Simulated Author's Rebuttal

2 responses · 0 unresolved

We thank the referee for the positive assessment and recommendation of minor revision. We address the major comments point by point below.

read point-by-point responses
  1. Referee: [Experimental setup and results sections] The experimental reporting does not include the size of the VAIR dataset, number of items per condition, or any statistical tests (e.g., confidence intervals or significance levels) for the reported 48% evaluation accuracy and the production-evaluation gap. These details are load-bearing for the central claim of a 'substantial' gap.

    Authors: We agree these details are essential for evaluating the reported gap. The revised manuscript adds the VAIR dataset size, item counts per condition, bootstrap confidence intervals, and appropriate significance tests for the accuracies and gap. revision: yes

  2. Referee: [VAIR dataset construction] The claim that VAIR flaws are 'trivial' and should be detectable independently of answer validity rests on the assumption that the flaws were validated as such; however, the manuscript provides no details on construction criteria, human validation rates, or inter-rater agreement for the invalid-reasoning items. This directly affects the interpretation that low evaluation scores reflect a true evaluation deficit rather than dataset properties.

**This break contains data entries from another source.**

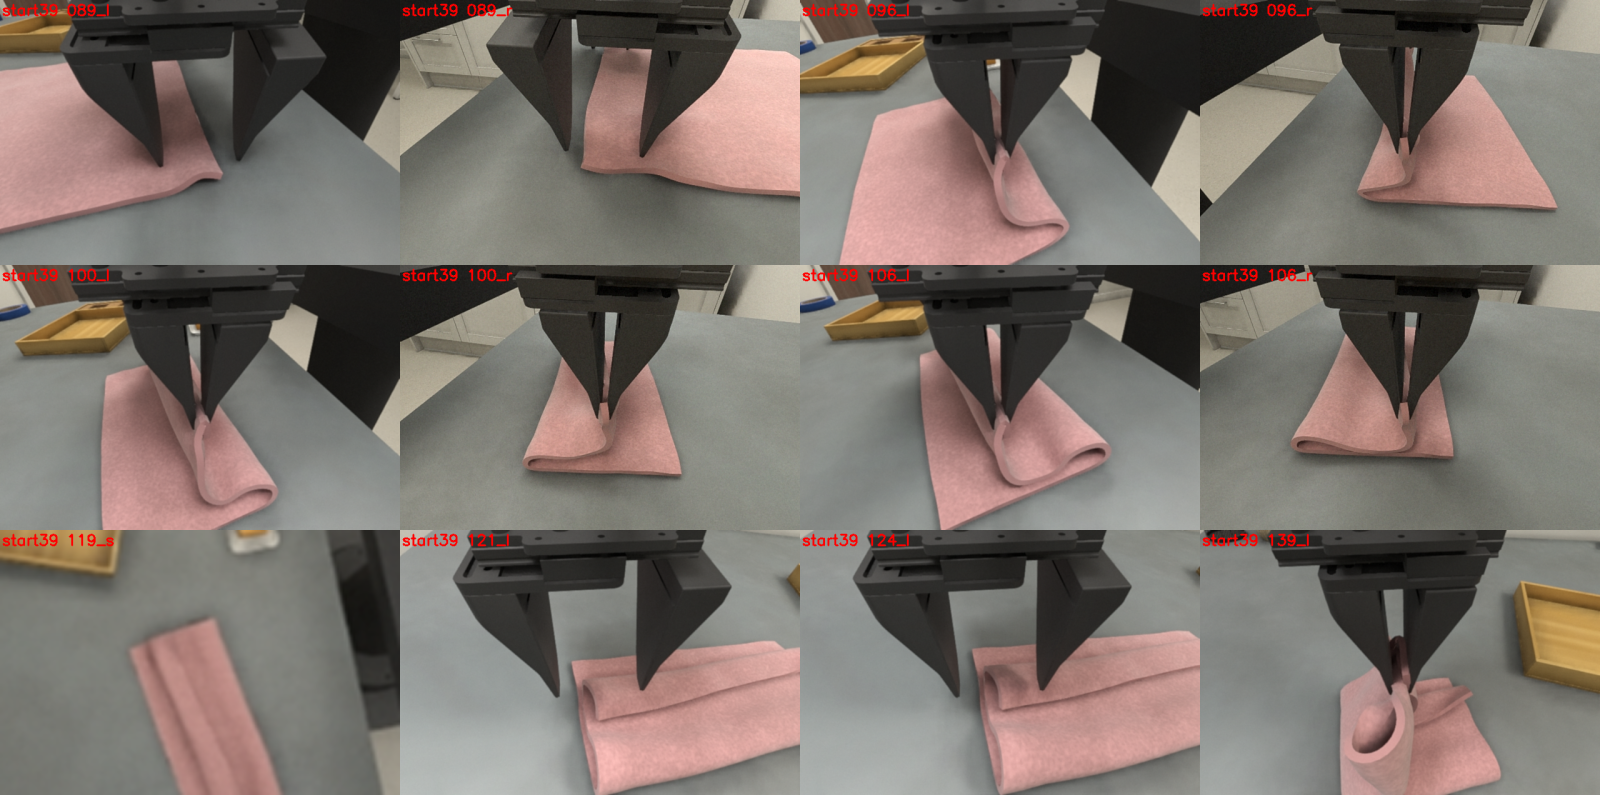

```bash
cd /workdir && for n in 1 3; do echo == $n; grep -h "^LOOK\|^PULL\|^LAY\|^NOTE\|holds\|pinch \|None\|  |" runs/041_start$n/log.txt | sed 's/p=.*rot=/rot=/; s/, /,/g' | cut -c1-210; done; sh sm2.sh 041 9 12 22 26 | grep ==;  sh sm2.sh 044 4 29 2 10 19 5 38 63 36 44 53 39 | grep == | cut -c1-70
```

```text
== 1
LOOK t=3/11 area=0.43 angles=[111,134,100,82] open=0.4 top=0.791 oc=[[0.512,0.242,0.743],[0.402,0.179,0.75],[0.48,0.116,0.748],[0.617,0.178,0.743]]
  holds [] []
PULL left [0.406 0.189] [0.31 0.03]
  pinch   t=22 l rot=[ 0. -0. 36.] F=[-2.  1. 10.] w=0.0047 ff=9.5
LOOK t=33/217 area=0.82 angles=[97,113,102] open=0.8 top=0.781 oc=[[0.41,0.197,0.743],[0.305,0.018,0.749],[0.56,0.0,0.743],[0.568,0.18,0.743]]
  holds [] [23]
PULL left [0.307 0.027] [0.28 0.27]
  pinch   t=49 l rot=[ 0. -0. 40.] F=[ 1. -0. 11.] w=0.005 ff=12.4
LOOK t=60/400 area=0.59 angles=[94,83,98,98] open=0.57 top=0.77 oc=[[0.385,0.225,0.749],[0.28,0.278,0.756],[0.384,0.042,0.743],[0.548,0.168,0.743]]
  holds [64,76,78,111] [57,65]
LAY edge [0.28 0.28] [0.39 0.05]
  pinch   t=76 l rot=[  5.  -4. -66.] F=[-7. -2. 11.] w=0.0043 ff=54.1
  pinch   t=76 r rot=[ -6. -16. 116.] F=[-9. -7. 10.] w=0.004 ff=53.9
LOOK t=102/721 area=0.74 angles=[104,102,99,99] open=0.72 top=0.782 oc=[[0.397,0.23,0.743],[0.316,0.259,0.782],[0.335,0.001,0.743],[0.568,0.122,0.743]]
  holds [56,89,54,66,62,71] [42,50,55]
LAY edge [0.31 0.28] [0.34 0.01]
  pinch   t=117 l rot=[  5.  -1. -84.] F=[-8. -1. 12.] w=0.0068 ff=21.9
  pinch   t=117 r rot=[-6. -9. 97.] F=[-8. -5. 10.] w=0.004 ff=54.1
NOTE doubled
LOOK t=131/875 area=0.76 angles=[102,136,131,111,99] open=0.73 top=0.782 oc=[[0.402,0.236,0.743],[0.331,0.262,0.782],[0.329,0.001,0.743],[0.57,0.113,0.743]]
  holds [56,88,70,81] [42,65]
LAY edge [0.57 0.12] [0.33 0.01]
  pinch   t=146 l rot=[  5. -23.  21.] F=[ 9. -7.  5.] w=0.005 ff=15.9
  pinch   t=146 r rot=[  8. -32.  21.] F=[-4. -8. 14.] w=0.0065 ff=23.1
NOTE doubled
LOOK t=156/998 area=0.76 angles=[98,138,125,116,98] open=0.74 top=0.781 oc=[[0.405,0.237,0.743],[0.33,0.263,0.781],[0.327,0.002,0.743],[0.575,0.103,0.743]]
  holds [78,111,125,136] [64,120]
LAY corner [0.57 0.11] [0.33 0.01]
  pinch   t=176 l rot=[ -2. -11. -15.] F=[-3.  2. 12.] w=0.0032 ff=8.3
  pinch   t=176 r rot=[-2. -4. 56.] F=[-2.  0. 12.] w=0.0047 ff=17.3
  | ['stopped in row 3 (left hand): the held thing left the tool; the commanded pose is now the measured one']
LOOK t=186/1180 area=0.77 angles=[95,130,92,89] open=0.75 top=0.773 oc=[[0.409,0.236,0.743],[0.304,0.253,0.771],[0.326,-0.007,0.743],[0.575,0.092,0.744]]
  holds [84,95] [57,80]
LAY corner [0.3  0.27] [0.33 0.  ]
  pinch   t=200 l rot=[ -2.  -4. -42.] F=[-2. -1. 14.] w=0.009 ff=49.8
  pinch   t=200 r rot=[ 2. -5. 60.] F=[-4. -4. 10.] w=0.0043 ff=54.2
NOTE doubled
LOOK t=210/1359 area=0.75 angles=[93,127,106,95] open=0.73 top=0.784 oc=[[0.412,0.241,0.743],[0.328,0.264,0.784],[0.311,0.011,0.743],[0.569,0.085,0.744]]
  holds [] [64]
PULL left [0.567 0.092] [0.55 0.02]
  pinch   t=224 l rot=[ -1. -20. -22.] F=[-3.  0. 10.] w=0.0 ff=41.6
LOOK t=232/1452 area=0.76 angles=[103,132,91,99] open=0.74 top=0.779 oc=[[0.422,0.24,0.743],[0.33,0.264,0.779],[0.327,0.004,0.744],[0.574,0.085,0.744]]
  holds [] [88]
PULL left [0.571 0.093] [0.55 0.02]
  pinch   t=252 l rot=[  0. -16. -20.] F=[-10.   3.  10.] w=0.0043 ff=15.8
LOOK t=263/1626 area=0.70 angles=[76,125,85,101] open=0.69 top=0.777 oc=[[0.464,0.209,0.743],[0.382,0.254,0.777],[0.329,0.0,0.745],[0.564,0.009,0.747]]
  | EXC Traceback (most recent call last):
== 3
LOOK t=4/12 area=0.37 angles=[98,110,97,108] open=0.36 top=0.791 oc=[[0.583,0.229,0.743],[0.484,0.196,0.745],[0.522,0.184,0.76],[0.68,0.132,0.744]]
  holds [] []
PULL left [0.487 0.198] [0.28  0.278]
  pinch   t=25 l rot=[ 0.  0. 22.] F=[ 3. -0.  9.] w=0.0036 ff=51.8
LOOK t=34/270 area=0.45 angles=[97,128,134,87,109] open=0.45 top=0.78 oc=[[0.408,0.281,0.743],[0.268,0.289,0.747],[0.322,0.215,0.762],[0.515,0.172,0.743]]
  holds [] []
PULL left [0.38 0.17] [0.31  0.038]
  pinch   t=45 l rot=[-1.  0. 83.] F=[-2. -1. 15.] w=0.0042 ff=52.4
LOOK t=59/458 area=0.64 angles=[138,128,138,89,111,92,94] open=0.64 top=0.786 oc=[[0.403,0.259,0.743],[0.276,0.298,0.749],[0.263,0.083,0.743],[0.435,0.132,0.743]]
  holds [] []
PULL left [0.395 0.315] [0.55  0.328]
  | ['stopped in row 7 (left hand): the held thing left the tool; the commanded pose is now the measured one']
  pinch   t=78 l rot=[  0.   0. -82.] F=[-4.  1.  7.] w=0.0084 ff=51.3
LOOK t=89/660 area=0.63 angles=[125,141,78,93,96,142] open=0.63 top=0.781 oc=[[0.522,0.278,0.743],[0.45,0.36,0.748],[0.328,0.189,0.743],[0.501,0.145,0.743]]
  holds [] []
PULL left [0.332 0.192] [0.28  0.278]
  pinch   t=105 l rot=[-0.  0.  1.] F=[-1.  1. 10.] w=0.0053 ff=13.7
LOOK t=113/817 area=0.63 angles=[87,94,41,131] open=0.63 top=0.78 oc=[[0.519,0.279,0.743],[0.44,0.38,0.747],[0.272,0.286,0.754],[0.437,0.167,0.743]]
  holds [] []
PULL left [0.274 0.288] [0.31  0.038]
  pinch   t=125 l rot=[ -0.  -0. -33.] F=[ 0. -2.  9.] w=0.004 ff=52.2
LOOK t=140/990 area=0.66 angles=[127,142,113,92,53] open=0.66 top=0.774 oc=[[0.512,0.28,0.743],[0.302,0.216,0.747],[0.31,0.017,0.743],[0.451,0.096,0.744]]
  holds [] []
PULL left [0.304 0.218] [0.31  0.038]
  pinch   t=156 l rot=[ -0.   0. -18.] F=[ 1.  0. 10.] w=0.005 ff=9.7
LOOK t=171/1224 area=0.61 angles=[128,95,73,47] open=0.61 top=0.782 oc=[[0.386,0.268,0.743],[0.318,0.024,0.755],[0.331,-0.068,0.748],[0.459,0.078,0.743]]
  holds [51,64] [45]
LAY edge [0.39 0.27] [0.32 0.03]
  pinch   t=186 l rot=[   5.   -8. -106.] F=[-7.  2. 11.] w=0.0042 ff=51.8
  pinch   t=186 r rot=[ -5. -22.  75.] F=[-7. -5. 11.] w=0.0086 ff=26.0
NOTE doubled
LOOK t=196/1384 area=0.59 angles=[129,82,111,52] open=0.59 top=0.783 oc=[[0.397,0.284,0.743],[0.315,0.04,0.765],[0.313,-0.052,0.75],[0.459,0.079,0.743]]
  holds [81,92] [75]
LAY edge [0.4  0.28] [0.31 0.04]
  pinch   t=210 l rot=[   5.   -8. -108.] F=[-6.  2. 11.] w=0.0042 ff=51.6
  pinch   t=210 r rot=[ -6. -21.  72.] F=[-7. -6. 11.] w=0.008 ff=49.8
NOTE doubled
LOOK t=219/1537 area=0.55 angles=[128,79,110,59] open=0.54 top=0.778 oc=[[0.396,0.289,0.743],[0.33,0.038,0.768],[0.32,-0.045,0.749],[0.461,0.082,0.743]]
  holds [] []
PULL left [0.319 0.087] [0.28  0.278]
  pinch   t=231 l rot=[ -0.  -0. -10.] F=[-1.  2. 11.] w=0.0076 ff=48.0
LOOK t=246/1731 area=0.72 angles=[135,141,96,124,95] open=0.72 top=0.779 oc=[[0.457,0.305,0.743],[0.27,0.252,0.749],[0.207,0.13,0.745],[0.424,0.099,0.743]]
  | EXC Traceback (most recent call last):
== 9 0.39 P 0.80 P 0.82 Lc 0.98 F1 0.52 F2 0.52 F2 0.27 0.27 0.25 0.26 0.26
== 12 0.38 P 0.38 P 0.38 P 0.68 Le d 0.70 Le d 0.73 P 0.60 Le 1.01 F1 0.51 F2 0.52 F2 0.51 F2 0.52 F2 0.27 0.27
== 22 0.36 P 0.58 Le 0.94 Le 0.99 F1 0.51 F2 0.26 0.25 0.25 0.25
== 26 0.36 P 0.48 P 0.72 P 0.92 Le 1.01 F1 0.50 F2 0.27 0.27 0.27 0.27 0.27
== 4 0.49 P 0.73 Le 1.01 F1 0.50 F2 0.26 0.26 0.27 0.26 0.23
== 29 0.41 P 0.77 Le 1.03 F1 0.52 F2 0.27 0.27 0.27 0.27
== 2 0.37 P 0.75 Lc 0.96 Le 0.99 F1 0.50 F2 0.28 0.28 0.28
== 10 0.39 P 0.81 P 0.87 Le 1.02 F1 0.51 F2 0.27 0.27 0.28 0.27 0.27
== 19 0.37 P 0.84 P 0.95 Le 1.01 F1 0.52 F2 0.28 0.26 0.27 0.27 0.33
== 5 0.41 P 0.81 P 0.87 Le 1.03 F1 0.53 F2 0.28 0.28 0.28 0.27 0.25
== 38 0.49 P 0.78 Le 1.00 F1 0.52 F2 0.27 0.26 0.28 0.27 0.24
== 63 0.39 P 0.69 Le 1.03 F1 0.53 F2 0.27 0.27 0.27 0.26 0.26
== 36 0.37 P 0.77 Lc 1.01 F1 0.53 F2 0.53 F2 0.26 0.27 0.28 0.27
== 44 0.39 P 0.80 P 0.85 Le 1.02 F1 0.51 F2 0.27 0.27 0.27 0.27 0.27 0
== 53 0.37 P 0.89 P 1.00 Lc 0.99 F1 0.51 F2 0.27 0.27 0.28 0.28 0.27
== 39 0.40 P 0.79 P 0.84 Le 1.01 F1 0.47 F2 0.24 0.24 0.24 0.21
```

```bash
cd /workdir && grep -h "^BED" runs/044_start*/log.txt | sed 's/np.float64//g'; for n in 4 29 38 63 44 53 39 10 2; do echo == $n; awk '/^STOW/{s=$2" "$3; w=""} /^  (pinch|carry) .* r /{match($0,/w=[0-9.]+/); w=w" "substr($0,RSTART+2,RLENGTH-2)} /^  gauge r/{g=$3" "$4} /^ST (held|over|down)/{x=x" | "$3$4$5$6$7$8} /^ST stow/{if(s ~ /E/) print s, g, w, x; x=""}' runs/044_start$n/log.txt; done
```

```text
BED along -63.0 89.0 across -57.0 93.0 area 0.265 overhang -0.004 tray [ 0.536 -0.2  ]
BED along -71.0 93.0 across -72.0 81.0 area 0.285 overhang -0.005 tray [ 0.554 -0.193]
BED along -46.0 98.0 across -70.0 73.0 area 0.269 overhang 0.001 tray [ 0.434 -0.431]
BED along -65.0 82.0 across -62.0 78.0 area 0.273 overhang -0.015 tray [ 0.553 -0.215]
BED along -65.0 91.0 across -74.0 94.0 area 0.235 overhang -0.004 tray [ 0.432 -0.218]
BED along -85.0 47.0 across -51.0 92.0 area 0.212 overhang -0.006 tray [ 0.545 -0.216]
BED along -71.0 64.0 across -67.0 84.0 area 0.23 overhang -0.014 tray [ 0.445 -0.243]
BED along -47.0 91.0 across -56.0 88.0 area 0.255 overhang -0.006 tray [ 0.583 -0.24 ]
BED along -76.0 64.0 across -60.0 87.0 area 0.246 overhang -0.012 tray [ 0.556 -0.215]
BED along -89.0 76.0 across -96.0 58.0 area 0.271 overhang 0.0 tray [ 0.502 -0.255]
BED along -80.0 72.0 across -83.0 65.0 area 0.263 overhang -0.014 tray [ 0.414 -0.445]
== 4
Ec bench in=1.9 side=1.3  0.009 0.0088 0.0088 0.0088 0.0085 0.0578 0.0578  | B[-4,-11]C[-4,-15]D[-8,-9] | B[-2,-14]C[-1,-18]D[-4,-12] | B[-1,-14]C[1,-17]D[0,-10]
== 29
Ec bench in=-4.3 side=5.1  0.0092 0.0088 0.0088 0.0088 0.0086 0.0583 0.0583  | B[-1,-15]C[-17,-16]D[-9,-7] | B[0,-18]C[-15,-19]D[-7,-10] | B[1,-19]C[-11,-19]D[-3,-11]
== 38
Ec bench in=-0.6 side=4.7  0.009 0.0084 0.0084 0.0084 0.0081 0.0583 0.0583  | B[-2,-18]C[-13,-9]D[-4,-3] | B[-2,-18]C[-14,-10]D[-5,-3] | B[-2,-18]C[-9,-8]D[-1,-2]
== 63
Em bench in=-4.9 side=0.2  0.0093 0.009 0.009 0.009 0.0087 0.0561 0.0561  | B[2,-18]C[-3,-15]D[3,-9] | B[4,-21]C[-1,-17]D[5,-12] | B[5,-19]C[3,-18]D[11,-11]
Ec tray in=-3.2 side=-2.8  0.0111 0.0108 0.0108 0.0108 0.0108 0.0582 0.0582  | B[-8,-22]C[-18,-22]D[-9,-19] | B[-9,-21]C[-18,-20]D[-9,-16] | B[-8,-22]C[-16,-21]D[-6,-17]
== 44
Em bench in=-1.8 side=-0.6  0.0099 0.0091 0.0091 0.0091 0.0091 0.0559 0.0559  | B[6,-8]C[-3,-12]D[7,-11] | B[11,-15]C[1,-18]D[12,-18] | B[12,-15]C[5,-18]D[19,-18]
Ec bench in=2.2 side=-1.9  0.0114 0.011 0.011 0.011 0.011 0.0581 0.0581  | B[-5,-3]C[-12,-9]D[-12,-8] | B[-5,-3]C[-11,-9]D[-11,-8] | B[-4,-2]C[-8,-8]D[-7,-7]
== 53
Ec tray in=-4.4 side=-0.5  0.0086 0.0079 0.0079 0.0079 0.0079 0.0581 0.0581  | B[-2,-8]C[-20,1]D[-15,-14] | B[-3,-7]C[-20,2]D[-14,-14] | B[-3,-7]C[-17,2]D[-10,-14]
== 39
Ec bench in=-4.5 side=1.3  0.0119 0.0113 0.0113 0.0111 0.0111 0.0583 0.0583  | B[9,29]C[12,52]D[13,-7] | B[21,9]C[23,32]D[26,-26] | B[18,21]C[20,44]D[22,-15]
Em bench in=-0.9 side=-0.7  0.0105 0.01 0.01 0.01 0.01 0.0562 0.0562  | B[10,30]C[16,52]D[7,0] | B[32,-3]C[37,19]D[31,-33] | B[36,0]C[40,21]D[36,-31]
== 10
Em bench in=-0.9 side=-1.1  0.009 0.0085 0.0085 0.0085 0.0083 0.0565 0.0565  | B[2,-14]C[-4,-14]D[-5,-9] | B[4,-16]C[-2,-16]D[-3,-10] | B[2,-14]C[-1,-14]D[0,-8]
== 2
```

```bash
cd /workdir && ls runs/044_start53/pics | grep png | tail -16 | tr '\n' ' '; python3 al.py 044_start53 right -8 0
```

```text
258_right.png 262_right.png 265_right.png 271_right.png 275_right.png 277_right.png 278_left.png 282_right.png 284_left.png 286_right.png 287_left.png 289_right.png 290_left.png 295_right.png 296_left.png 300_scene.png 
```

    Authors: We agree that explicit details on dataset construction are required. The revised manuscript includes a dedicated subsection describing the flaw introduction criteria, human validation procedure, validation rates, and inter-rater agreement. revision: yes

Circularity Check

0 steps flagged

No significant circularity identified

full rationale

The paper introduces the VAIR dataset and reports direct empirical measurements of production vs. evaluation performance on frontier models, supported by CoT inspection, linear probes, and causal interventions. None of these steps reduce by construction to fitted parameters, self-citations, or prior definitions; the gap is observed rather than derived from the inputs. The training-limitation conclusion follows from the experimental contrast with human performance and the mechanistic evidence, all of which are self-contained against external benchmarks.

Axiom & Free-Parameter Ledger

0 free parameters · 1 axioms · 0 invented entities

The central claim rests on the design assumption that VAIR isolates evaluation ability and that observed model behaviors reflect a training limitation rather than dataset artifacts or other confounds.

axioms (1)
  • domain assumption VAIR problems contain trivial reasoning flaws that should be detectable by models capable of robust reasoning evaluation independent of answer correctness.
    This premise underpins the dataset's ability to measure the claimed gap.